Leo has strong opinions about the coffee situation. Torres is making it worse on purpose and with great patience. They’vesettled into a rhythm — Leo states the problem, Torres agrees in a way that escalates it, Leo looks betrayed, Torres looks at his food like nothing happened. It’s been running for three days and neither of them wants it to end.

Jake eats with the focused efficiency of someone who spent long enough without reliable meals that he doesn't take them for granted. Jim — he told us two days ago, quiet and certain, sitting at this same table:I think I'm Jim. David is in there but Jim is what I know and I like that Jake and I share an initial, so Jim— sits across from Jake and steals the last piece of toast without looking up. Jake doesn't say anything. That's the shape of them.
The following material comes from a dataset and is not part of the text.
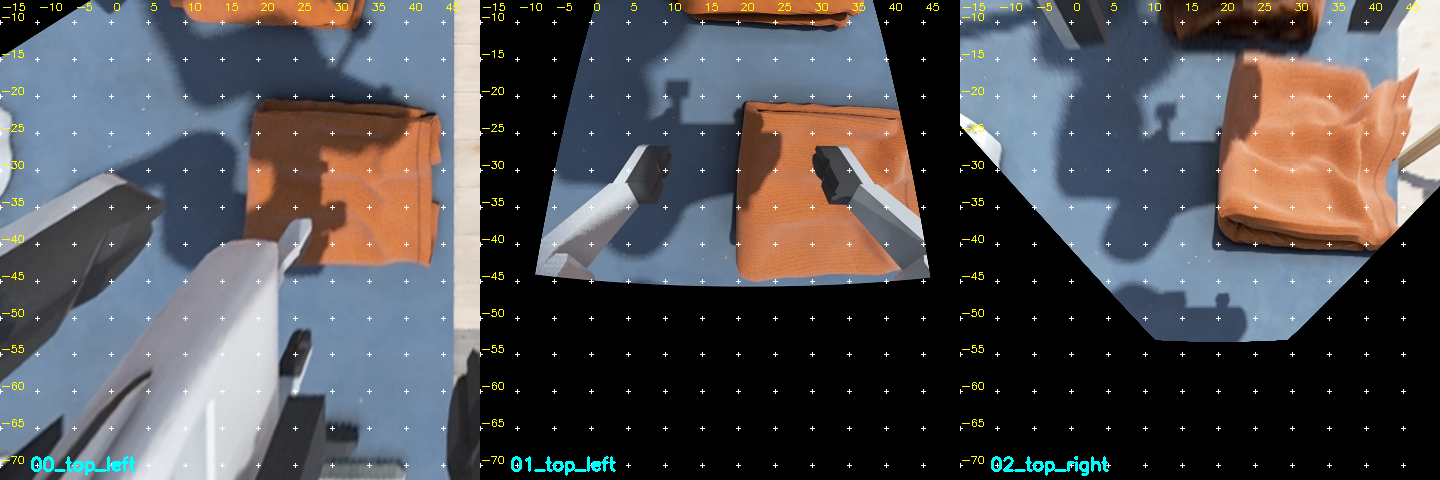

Dalton sits at the end of the table with his coffee and his phone, technically working. He watches everything anyway. There’s warmth under it now, not hidden, just controlled.

RJ is beside me.

No restraints. His shoulder nearly touches mine. His attention tracks the room carefully — not scanning for threat, not exactly. Learning.

When Torres agrees with a smirk, RJ watches Leo’s face. I feel the moment it clicks — the pattern, the joke, the rhythm.

The corner of his mouth shifts.

Not quite a smile.

Close.

I feel it in the bond like a small, steady warmth and leave it alone.

I miss Gray. The weekend feels far away. I can feel him east, steady as ever, but the table has a shape without him that I notice every morning. I let it pass and reach for my coffee.

Torres catches my eye and nods at Leo with exaggerated innocence.

I shake my head.

He looks back down at his food.

***

Outside time.

Cold. Bright. Winter light flattened across the snow.

Stone runs the session the way he always does — present without hovering.

RJ starts the circuit out of habit.

Stops.

You can see the moment he chooses it — the break in the pattern, the decision not to follow through. He turns and comes back to stand near me instead.

He doesn’t try again.

After a while his hand finds mine. Brief. Grounding. Then he tips his head toward the far end of the yard where Jake and Jim are arguing about rules that don’t exist.

I look at him.

He looks at the game.

“Go,” I say.

He goes.

RJ crosses the yard with that same blunt certainty — not hesitation, not testing. He’s decided he’s part of it. Jake adjusts immediately. Jim doesn’t adjust at all, which earns him a longer look from RJ. Not irritation.